If I Took #YOLO Seriously
As of late I’ve had a plethora of my Facebook friends update their status along the lines of something similar to:
“Like OMG it’s Friday night! With all my [girlz/boyz] downtown getting crunk! Black out or back out! #YOLO”
And after I defriend them, I wonder to myself, is “YOLO” really about going downtown, taking pictures of yourself getting (or pretending to get) plastered, and blacking out in a pool of your own vomit in a public bathroom? Is life really about taking shots? Maybe they were thinking to themselves, “We’re totally YOLO-ing guys!” whenever Kimmy decides to go comatose and needs a helicopter EVAC to the hospital. Now, don’t get me wrong, who doesn’t like to party? But does this situation really deserve the honor of “You Only Live Once?” Apparently there’s a world full of “YOLO-ers” that have figured out life’s greatest moments, and my view of life seems to be a little shy of that.
Call me old-fashioned, but I never brag on Facebook. The whole thing just seems too… pretentious-asshole, attention-seeking, really-crying-inside. And as much as I love my friends, doing dumb things with them, and having a great time, it probably wouldn’t deserve a “YOLO.” YOLO’s implications should be much more positive. “You Only Live Once” conveys a message similar to that of the saying “I realize my life is temporary, and someday I will either ascend to the great beyond or simply cease to exist. I need to investigate as much of my own and the world’s potential in order to fulfill myself as a spiritual and physical entity of the universe.” And whether or not it may be true, you only live once. And while raging like a fiend may be a part of that, hopefully there’s more to life than tequila and regurgitated pizza.

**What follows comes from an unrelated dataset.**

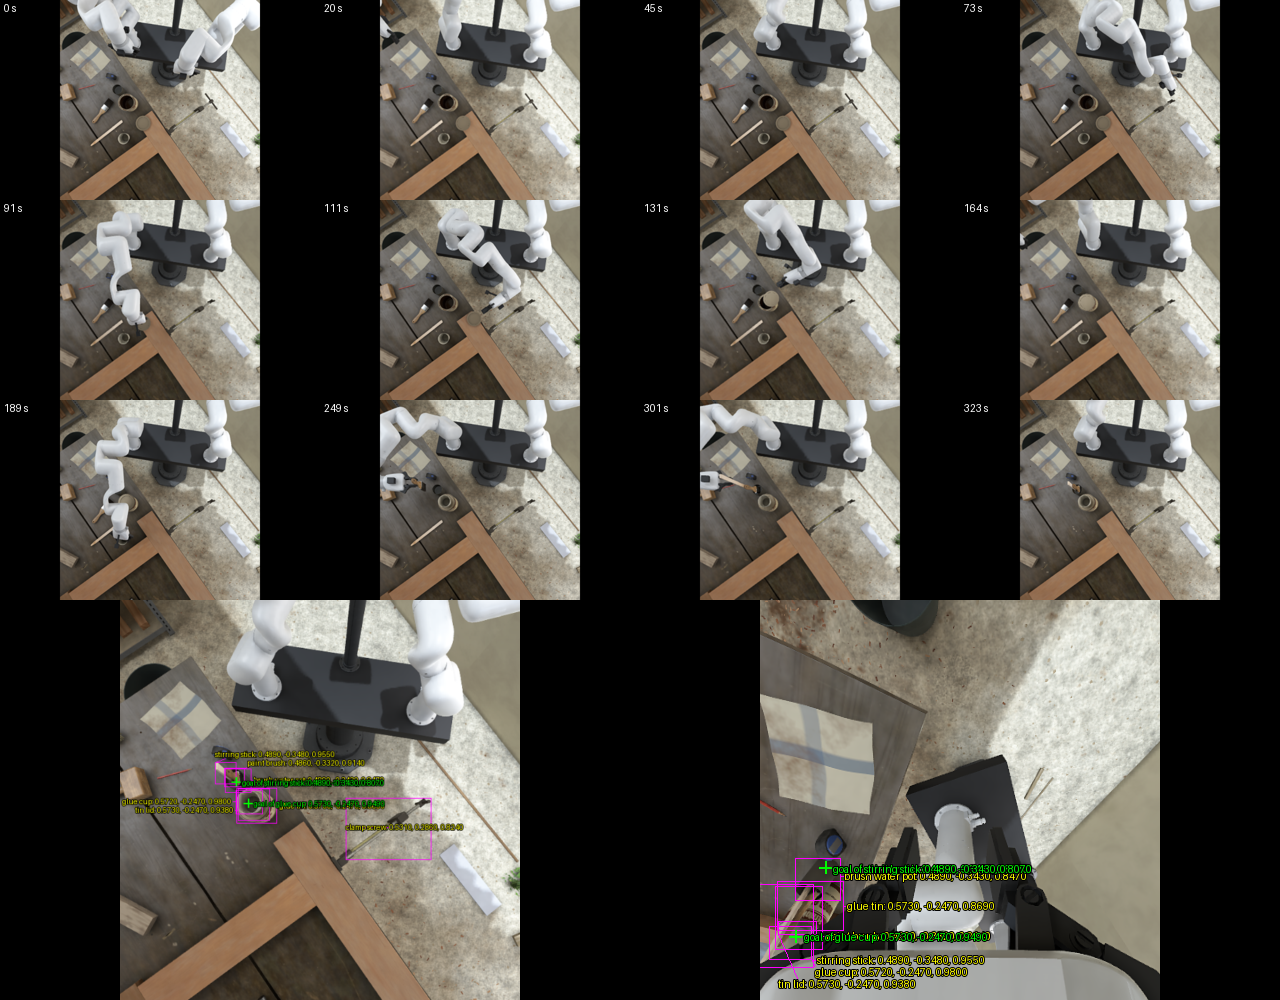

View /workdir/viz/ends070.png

If someone were to force me to update my Facebook status with the moments when I thought “YOLO” was a necessary hash tag, these would be included, at some point in my life:
- “I just married the only woman that would ever complete me. #YOLO”
- “Adopted a son. #YOLO”
- “Started donating 50 cents a day for homeless animals. #YOLO #sarahmclachlan”
- “I learned that money isn’t the answer, but family is. #YOLO”
- “I just made the best Bananas foster crêpes. #YOLO #pauladeen”
- “I just changed my name to Nickolai Zelovanokoff. Moving to Russia #YOLO #lovethosefurhats”
- “A man’s left testicle hangs lower than the right to account for the scissor motion of the legs. I love having the opportunity to go to college. #YOLO”
- “I came out to my parents and friends. I’m not ashamed to be gay. YOLO#” *
- “Just revived my old high school band, Karmel Karl and the Milk Man. #YOLO”
*Homosexuality not a personal preference but something I respect for others.